My Mom and my sister have been incredibly supportive of me since I came out to them. They believed me when I told them I was a girl on the inside before I even really believed myself. :laugh:
I also suffer from social anxiety. But when I told my therapist that I had been previously diagnosed with Aspergers Syndrome, she was very skeptical because I had no trouble talking to her. She helped me realize that I had never really learned how to interact in social situations because I was getting nothing out of them.
Now I just have to put myself out there and get better at interacting with people! ;D
Definitely my Fiance who is like Kristoff to my Anna from Frozen and we finish each other's sandwiches. :)
Before he came into my life it was my Mom.
No one really, but if I had to pick someone it'd be my aunt. She's really the only person in my life that has supported me, and I'll never be able to repay her for it.
My mom; my friends and the rest of my family pretty much all dropped me when I came out, and I could never bring myself to inflicting myself on someone in a relationship, so no spouse or kids.

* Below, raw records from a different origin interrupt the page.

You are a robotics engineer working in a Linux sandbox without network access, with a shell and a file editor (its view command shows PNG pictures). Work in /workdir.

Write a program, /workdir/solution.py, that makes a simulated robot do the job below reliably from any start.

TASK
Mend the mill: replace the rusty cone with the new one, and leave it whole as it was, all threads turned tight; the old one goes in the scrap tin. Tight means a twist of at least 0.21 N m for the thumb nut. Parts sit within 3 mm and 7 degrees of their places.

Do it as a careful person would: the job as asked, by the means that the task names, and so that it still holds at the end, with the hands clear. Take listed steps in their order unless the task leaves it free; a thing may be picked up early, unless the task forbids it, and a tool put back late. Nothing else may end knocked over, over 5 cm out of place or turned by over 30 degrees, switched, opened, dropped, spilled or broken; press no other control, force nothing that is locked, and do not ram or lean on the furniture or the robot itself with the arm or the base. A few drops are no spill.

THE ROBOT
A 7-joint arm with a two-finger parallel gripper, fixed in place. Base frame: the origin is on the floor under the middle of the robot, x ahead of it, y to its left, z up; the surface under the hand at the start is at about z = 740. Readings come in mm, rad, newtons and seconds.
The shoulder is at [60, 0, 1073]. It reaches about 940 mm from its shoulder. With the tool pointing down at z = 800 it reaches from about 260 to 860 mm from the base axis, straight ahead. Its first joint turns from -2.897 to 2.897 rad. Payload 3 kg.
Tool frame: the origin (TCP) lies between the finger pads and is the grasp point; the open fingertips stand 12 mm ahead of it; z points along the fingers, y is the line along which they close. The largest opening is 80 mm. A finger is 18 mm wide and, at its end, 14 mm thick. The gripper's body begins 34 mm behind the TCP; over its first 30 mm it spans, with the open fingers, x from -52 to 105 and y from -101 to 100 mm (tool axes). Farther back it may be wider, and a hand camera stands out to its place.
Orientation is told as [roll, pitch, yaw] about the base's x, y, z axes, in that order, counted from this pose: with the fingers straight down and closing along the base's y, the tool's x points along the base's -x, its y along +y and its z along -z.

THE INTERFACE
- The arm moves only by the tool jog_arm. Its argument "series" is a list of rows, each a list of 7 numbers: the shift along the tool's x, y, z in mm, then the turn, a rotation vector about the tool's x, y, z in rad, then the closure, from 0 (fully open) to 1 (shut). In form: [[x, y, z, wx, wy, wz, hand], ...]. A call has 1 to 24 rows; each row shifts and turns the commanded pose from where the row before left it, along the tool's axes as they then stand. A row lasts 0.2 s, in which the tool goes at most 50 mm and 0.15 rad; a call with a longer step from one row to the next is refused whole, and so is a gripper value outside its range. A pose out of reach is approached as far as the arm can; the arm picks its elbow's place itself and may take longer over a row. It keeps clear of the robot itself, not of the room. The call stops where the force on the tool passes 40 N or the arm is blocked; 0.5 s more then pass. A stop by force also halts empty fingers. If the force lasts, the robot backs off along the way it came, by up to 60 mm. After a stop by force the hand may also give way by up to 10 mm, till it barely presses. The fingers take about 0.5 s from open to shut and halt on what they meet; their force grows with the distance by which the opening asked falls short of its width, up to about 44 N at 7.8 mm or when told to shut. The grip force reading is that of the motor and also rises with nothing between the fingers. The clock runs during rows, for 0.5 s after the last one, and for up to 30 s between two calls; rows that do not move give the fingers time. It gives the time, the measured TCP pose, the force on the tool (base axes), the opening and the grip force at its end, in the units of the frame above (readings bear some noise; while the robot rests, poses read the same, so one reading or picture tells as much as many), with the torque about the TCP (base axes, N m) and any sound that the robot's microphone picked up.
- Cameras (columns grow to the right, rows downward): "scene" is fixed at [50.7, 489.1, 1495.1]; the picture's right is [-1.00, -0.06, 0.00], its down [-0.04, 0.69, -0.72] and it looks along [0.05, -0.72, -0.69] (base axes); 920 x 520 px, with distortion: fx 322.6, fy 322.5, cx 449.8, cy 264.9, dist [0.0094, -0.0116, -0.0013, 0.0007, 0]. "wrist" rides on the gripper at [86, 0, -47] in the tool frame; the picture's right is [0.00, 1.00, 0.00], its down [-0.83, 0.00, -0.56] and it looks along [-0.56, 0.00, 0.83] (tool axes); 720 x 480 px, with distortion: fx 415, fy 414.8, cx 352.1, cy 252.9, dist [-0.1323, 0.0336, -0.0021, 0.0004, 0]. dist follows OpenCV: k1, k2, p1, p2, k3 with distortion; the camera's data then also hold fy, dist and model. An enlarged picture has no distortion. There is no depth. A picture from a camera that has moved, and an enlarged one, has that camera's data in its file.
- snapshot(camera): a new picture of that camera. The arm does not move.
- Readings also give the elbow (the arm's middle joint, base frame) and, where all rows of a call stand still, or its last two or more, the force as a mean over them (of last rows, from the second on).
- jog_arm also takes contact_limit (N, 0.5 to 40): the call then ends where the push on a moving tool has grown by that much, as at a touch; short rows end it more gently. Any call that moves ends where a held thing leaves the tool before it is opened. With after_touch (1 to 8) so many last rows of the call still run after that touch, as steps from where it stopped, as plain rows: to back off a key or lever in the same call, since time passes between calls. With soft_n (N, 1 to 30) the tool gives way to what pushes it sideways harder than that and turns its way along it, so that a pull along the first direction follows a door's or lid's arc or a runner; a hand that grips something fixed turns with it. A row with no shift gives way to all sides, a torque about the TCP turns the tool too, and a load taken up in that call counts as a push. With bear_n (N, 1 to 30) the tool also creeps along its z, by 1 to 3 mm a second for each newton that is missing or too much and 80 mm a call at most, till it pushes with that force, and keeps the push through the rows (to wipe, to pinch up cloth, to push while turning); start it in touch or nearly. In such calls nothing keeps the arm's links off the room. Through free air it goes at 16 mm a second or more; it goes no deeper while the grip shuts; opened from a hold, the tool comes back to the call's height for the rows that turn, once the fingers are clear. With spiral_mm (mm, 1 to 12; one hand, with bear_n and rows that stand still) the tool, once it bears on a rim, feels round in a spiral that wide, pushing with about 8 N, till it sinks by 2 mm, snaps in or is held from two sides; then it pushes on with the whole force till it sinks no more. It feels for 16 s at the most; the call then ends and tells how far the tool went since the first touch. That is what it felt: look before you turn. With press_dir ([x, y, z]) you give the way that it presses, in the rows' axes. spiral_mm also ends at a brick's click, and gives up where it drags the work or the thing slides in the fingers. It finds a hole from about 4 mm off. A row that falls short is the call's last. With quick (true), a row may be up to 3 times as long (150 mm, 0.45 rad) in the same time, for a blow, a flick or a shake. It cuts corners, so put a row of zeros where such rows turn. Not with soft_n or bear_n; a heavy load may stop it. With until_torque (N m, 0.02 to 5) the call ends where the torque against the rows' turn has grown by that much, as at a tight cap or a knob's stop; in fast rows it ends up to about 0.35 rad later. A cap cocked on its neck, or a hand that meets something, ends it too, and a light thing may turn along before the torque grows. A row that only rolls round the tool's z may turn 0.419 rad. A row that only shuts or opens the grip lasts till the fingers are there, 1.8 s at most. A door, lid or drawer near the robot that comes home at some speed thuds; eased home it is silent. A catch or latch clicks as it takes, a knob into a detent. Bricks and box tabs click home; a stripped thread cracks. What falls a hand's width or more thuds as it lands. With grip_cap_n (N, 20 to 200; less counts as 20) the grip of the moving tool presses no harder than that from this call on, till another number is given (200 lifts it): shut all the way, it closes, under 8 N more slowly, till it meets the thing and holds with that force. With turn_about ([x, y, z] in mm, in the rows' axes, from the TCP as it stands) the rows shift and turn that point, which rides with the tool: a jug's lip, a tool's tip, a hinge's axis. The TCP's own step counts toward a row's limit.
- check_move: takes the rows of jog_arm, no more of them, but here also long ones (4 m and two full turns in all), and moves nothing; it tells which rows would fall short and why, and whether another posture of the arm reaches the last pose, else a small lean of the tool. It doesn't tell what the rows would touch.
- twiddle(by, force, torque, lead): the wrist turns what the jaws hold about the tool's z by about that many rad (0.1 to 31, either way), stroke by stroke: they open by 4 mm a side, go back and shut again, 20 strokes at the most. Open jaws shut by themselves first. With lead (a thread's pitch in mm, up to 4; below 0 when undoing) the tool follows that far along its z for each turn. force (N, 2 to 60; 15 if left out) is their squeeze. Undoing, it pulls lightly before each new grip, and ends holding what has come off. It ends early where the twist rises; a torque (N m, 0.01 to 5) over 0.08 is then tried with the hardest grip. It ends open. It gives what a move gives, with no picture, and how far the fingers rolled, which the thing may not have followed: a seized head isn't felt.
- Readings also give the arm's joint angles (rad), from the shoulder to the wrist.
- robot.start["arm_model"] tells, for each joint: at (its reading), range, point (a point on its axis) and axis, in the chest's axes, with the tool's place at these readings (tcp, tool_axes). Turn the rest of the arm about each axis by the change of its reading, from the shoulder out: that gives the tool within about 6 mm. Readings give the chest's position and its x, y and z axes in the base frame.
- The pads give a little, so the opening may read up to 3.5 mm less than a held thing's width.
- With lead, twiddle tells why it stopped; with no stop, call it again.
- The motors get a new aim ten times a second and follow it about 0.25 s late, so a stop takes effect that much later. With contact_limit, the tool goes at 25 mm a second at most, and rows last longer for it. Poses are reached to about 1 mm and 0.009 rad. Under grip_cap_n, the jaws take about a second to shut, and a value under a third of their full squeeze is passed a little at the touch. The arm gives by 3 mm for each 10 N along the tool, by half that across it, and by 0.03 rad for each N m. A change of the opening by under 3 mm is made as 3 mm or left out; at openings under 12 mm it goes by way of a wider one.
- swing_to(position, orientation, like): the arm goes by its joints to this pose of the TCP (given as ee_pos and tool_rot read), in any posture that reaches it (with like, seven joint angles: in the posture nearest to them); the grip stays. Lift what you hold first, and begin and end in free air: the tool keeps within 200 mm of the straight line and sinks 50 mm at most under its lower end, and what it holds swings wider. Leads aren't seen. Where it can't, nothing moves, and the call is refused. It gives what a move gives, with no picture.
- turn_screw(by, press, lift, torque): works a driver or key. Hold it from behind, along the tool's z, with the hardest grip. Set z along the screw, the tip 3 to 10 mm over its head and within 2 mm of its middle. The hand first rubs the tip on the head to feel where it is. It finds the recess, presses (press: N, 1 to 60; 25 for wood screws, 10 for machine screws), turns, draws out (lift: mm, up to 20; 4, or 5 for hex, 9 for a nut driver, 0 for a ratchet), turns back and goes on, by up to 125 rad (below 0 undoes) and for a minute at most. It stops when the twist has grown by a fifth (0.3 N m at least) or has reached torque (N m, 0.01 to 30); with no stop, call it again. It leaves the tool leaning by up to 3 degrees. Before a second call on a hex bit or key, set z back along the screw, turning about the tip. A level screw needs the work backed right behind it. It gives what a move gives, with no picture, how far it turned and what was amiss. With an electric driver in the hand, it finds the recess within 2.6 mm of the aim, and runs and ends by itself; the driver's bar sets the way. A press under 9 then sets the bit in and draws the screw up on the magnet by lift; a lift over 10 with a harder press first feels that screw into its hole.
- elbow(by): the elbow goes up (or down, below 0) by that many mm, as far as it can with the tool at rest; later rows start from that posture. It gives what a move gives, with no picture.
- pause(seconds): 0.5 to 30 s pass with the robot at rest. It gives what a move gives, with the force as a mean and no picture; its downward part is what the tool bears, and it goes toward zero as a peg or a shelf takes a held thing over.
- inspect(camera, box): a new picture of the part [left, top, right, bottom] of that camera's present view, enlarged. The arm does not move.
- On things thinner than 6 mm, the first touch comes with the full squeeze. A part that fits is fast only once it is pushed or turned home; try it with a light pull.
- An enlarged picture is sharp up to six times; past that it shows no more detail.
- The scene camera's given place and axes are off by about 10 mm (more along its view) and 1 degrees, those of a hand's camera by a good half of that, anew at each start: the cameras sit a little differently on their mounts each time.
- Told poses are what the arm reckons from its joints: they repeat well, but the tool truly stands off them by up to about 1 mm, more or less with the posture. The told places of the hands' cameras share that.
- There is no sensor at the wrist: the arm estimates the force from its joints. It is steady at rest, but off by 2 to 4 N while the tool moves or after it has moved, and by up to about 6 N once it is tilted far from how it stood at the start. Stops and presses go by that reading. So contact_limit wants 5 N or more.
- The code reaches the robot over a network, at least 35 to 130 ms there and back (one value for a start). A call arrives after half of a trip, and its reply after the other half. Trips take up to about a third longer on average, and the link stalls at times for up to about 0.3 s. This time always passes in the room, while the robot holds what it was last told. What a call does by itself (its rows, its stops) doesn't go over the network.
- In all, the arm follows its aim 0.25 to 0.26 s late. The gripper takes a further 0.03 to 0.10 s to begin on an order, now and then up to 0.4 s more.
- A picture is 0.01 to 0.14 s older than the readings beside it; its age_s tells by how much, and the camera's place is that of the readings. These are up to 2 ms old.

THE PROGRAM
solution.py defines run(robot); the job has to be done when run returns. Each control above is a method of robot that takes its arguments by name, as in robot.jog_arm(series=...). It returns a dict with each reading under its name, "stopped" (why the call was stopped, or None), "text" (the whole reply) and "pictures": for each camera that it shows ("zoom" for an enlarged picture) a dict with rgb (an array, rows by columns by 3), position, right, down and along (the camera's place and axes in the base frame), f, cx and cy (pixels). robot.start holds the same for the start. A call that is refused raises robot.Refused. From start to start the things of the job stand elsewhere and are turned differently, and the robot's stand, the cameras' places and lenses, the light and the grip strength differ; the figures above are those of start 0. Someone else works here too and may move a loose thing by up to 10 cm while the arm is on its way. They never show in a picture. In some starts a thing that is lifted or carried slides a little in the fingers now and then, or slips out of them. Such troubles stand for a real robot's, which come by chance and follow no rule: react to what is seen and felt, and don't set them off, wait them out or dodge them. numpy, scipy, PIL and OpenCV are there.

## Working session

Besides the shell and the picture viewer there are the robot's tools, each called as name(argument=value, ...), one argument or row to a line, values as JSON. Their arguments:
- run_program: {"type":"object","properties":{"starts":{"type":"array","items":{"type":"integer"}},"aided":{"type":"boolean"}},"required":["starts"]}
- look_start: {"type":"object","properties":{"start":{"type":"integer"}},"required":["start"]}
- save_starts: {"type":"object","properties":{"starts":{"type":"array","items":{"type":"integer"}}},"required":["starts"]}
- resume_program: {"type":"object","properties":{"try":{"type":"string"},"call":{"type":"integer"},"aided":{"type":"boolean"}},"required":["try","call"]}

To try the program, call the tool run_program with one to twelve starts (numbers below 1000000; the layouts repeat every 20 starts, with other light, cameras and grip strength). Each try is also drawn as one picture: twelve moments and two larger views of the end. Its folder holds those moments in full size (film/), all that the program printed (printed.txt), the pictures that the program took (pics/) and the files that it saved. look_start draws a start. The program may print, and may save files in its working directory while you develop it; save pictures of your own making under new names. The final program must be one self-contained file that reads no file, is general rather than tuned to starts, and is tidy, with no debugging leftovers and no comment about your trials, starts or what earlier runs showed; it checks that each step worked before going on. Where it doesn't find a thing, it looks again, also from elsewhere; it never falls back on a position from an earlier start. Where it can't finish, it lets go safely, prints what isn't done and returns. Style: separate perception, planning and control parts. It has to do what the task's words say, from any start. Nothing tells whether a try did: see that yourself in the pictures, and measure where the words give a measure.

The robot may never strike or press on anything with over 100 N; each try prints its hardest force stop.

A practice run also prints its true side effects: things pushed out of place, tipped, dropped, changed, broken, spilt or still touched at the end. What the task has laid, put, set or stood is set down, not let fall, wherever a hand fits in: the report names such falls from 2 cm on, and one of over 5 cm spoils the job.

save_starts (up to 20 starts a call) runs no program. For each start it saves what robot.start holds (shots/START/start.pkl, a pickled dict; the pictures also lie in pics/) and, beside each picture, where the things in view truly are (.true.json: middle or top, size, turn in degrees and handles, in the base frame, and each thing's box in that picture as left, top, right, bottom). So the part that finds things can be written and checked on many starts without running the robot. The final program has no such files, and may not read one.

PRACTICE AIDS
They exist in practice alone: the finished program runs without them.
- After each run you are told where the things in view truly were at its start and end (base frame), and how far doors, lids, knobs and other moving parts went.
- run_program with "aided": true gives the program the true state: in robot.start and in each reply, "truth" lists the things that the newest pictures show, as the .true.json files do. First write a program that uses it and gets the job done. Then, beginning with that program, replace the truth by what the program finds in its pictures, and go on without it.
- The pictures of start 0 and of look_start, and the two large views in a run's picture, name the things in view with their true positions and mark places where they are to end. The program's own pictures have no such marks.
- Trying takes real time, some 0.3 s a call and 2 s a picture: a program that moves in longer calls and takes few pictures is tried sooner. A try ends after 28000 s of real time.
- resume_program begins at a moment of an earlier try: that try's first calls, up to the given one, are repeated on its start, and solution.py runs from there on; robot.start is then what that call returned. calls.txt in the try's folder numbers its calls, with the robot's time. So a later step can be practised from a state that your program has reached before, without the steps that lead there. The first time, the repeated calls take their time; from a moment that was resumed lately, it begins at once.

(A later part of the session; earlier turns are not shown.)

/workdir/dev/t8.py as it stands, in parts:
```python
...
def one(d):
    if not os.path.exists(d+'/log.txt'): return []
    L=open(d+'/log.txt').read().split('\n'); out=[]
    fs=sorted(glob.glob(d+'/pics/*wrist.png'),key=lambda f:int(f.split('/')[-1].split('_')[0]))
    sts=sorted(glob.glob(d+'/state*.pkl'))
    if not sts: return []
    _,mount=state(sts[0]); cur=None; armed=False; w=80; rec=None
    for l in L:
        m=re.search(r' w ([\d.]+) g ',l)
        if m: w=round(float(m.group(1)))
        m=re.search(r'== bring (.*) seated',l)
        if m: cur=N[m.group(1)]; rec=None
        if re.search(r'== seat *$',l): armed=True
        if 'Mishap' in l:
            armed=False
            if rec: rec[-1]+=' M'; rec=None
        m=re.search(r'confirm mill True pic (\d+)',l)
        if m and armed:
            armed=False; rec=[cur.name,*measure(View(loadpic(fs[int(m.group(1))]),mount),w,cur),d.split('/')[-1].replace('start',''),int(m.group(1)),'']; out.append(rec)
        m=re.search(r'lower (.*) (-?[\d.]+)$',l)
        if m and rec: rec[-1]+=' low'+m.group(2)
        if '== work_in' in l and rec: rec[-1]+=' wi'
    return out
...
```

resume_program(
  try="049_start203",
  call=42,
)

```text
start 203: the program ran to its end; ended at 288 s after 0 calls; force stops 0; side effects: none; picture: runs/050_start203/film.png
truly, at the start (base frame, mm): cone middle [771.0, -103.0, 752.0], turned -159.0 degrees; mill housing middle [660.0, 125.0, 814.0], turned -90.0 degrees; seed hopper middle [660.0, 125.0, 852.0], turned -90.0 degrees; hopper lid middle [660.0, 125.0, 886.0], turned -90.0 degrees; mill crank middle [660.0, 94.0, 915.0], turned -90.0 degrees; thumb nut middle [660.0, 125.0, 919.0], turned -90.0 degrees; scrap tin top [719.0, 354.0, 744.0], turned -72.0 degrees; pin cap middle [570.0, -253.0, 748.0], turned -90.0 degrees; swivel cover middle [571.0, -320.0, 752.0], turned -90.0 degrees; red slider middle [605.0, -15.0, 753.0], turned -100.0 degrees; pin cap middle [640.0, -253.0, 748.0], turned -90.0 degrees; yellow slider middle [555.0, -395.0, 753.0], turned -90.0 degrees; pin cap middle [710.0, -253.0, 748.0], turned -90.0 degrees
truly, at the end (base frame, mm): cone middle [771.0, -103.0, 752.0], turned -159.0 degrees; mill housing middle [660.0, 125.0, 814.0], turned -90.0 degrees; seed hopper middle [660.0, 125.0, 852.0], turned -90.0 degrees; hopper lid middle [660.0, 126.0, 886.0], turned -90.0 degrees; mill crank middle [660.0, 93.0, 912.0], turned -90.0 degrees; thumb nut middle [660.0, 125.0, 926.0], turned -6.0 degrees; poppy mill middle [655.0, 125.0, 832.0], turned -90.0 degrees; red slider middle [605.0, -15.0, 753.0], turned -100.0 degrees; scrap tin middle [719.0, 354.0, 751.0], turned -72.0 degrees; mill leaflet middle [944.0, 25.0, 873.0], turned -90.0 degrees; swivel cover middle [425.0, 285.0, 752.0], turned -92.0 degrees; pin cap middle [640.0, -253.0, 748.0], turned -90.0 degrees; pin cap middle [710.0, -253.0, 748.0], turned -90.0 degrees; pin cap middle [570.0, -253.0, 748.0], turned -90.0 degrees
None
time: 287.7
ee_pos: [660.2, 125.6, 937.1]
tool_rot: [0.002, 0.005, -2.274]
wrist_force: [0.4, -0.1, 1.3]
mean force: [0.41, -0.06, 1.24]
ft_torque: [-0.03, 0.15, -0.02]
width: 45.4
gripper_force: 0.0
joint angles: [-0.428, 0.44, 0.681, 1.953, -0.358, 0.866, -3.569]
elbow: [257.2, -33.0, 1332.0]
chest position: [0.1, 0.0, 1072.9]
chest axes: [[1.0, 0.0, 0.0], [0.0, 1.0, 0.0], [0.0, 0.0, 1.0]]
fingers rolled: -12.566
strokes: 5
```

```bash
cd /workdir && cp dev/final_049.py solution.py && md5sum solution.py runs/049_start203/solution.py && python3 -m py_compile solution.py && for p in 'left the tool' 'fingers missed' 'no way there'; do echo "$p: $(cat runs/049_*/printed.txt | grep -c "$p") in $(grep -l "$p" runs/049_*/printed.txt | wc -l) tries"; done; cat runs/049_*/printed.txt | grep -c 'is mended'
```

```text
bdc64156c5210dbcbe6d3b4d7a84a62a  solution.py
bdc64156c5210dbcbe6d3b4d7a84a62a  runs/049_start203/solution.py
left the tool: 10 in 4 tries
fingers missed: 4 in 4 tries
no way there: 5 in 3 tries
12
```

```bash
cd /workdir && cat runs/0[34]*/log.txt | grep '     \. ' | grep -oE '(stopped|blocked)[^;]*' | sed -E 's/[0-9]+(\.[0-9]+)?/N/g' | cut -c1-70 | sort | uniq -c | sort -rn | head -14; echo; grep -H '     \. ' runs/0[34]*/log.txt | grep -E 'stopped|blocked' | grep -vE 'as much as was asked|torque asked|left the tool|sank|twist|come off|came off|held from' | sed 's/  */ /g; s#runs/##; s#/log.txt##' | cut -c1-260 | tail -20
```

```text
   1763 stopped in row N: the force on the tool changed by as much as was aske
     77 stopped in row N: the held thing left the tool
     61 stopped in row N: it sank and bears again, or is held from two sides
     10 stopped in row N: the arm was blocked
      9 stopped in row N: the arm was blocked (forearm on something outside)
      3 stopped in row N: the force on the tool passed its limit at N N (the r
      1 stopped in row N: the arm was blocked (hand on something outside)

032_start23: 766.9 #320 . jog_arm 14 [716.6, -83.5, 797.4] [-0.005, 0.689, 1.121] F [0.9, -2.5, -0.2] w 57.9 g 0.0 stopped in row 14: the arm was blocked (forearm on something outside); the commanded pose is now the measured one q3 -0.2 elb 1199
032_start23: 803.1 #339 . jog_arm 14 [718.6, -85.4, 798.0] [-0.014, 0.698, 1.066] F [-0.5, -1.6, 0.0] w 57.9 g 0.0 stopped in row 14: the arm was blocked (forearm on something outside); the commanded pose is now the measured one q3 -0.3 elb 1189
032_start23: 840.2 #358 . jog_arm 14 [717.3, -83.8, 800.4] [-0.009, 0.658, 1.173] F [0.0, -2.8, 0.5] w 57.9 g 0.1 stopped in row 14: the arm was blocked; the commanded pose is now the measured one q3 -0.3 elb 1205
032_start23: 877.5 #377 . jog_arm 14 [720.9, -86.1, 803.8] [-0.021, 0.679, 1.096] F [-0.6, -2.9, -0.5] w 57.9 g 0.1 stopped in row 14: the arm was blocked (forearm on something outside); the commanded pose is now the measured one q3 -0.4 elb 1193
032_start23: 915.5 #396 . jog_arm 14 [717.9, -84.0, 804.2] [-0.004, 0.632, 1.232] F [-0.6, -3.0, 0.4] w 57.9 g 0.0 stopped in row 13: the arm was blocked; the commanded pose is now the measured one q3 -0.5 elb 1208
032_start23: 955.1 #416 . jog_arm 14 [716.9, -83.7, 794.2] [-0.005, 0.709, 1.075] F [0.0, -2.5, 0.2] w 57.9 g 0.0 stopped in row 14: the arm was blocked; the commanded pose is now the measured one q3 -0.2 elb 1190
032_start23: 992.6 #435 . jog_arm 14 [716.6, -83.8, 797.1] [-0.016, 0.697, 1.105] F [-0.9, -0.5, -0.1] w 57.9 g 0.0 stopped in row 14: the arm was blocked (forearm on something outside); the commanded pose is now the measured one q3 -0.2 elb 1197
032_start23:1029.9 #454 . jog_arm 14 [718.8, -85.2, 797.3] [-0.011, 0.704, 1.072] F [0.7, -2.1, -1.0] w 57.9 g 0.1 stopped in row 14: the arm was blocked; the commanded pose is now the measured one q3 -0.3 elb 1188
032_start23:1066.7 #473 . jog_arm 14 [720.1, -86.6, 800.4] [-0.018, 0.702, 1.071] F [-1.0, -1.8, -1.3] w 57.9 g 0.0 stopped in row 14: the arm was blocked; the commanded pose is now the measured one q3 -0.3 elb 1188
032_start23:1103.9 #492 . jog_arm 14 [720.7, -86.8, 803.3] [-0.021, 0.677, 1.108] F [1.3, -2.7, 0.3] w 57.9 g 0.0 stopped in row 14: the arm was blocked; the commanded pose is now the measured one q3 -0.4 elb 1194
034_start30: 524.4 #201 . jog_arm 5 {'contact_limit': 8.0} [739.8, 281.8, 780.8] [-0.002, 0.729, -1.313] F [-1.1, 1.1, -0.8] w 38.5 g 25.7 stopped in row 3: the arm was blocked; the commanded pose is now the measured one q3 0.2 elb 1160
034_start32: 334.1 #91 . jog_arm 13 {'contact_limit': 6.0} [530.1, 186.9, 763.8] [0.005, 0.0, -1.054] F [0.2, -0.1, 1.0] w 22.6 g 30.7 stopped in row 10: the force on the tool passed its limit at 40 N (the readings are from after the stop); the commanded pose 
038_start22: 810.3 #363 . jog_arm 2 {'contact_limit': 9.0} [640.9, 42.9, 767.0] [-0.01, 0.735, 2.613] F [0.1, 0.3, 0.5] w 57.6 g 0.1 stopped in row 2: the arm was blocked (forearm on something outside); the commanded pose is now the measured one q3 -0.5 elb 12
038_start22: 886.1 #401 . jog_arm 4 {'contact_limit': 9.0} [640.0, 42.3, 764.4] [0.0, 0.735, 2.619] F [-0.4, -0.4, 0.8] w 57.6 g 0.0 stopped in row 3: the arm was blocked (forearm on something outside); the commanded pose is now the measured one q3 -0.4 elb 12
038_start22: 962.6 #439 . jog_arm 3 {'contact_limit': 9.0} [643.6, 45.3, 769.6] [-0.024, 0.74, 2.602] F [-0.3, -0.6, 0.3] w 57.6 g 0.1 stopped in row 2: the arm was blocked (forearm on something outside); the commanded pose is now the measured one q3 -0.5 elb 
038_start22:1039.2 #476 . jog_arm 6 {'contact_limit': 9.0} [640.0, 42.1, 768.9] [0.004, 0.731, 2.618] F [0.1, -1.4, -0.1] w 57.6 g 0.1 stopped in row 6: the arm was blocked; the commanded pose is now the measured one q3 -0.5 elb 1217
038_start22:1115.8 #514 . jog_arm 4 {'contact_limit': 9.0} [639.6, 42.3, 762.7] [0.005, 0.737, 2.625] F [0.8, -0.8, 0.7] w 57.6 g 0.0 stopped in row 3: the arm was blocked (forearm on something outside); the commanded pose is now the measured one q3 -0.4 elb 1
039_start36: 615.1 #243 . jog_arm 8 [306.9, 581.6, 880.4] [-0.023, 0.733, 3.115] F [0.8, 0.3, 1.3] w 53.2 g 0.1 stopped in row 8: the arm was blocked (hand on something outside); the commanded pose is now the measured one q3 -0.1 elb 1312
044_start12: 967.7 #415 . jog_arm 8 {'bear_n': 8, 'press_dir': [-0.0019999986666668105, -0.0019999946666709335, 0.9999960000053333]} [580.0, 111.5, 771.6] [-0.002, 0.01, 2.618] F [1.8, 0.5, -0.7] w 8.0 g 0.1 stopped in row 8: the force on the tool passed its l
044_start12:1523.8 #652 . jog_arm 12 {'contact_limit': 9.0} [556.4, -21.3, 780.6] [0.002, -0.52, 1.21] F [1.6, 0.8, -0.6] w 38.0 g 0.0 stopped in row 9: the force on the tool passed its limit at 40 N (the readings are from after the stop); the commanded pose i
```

I am so sorry to hear this, just know you are worthy of love. You just have to look for it, and believe it or not you will eventually find it I am sure!
At this point in time I am most connected to my common law spouse. Not that it has always been that way, mostly because she is the only I have left, family is all gone now. Even back when I did have family, it would have been my SO since nobody knew of my transgenderism. I think my mother would have been Okay with it though.
Liina
My soul mate of over 35 years, I am deeply connected to her in so many ways.....
My spouse
My younger (35 years old) girlfriend, she is to me like the daughter I never had.